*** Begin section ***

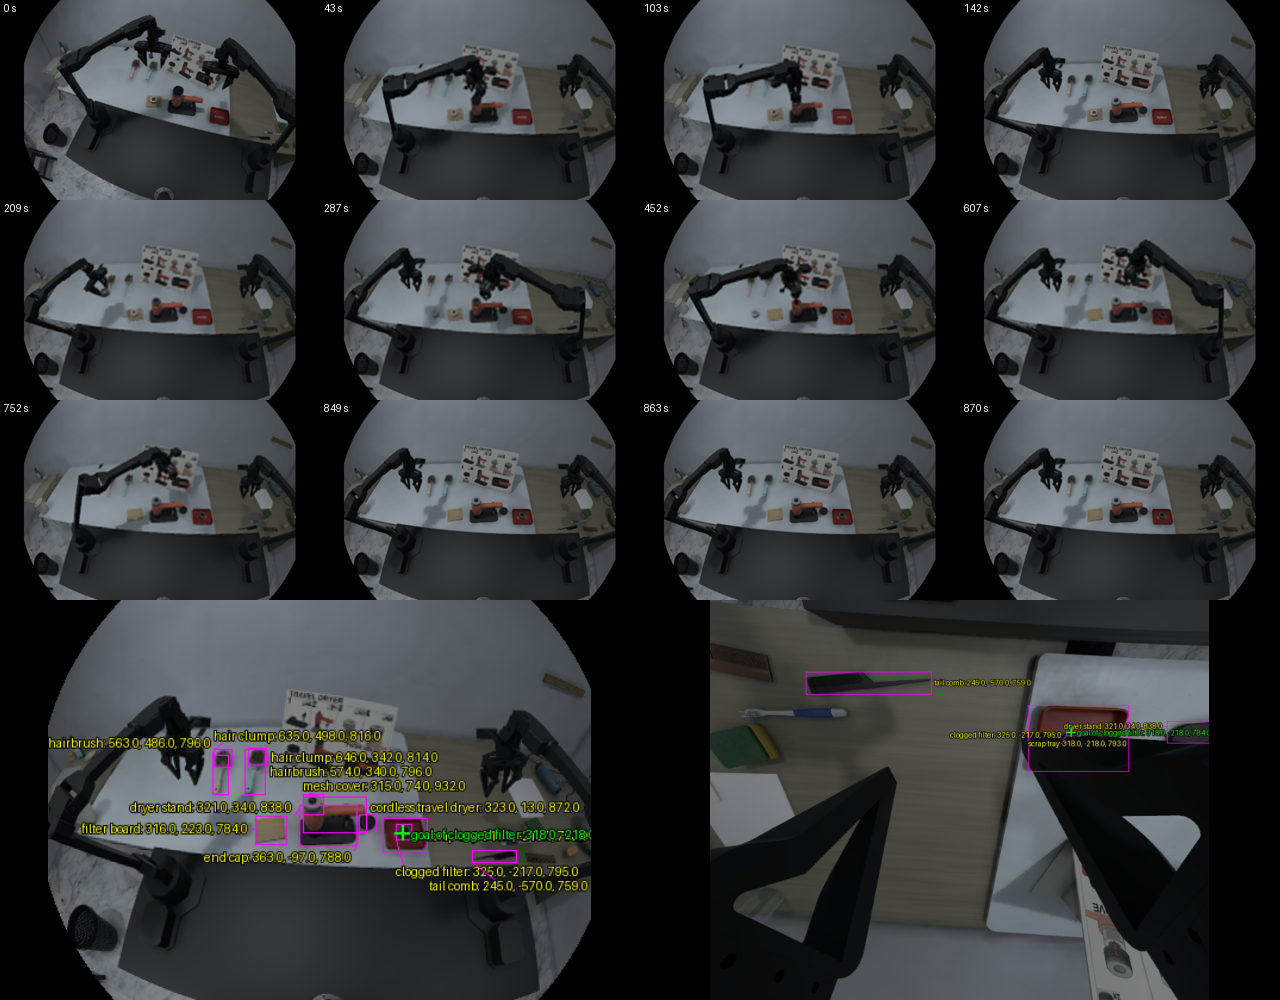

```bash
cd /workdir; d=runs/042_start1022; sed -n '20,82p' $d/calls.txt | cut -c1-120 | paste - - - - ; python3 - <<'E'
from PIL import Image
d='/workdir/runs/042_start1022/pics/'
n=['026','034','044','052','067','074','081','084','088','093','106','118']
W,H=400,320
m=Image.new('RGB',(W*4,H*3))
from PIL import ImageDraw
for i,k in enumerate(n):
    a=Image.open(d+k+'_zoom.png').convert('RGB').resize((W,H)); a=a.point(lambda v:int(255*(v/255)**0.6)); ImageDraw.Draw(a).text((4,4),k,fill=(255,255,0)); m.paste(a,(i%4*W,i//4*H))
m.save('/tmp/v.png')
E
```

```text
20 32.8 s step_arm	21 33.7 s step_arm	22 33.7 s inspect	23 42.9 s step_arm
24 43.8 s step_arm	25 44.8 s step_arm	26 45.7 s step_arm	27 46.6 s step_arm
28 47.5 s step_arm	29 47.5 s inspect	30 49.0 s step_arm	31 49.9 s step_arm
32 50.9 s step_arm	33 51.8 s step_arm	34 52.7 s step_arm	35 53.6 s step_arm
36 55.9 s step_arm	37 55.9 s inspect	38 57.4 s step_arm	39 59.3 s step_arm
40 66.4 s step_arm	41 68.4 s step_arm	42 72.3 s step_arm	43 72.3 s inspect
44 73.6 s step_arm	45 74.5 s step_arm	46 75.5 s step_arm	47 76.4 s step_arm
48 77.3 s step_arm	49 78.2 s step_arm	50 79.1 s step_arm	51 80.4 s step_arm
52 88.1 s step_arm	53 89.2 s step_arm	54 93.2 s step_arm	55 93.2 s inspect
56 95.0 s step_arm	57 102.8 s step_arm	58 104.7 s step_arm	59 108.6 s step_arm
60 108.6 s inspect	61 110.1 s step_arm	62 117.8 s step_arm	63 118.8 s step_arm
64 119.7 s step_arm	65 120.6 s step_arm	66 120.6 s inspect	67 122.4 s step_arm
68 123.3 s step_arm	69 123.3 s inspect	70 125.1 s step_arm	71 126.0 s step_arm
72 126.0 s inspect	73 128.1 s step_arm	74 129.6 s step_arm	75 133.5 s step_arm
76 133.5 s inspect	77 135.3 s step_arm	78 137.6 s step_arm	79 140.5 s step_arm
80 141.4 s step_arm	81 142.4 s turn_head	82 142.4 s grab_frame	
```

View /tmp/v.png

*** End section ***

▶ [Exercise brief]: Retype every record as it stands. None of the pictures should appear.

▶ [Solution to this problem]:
```bash
cd /workdir; d=runs/042_start1022; sed -n '20,82p' $d/calls.txt | cut -c1-120 | paste - - - - ; python3 - <<'E'
from PIL import Image
d='/workdir/runs/042_start1022/pics/'
n=['026','034','044','052','067','074','081','084','088','093','106','118']
W,H=400,320
m=Image.new('RGB',(W*4,H*3))
from PIL import ImageDraw
for i,k in enumerate(n):
    a=Image.open(d+k+'_zoom.png').convert('RGB').resize((W,H)); a=a.point(lambda v:int(255*(v/255)**0.6)); ImageDraw.Draw(a).text((4,4),k,fill=(255,255,0)); m.paste(a,(i%4*W,i//4*H))
m.save('/tmp/v.png')
E
```

```text
20 32.8 s step_arm	21 33.7 s step_arm	22 33.7 s inspect	23 42.9 s step_arm
24 43.8 s step_arm	25 44.8 s step_arm	26 45.7 s step_arm	27 46.6 s step_arm
28 47.5 s step_arm	29 47.5 s inspect	30 49.0 s step_arm	31 49.9 s step_arm
32 50.9 s step_arm	33 51.8 s step_arm	34 52.7 s step_arm	35 53.6 s step_arm
36 55.9 s step_arm	37 55.9 s inspect	38 57.4 s step_arm	39 59.3 s step_arm
40 66.4 s step_arm	41 68.4 s step_arm	42 72.3 s step_arm	43 72.3 s inspect
44 73.6 s step_arm	45 74.5 s step_arm	46 75.5 s step_arm	47 76.4 s step_arm
48 77.3 s step_arm	49 78.2 s step_arm	50 79.1 s step_arm	51 80.4 s step_arm
52 88.1 s step_arm	53 89.2 s step_arm	54 93.2 s step_arm	55 93.2 s inspect
56 95.0 s step_arm	57 102.8 s step_arm	58 104.7 s step_arm	59 108.6 s step_arm
60 108.6 s inspect	61 110.1 s step_arm	62 117.8 s step_arm	63 118.8 s step_arm
64 119.7 s step_arm	65 120.6 s step_arm	66 120.6 s inspect	67 122.4 s step_arm
68 123.3 s step_arm	69 123.3 s inspect	70 125.1 s step_arm	71 126.0 s step_arm
72 126.0 s inspect	73 128.1 s step_arm	74 129.6 s step_arm	75 133.5 s step_arm
76 133.5 s inspect	77 135.3 s step_arm	78 137.6 s step_arm	79 140.5 s step_arm
80 141.4 s step_arm	81 142.4 s turn_head	82 142.4 s grab_frame	
```

View /tmp/v.png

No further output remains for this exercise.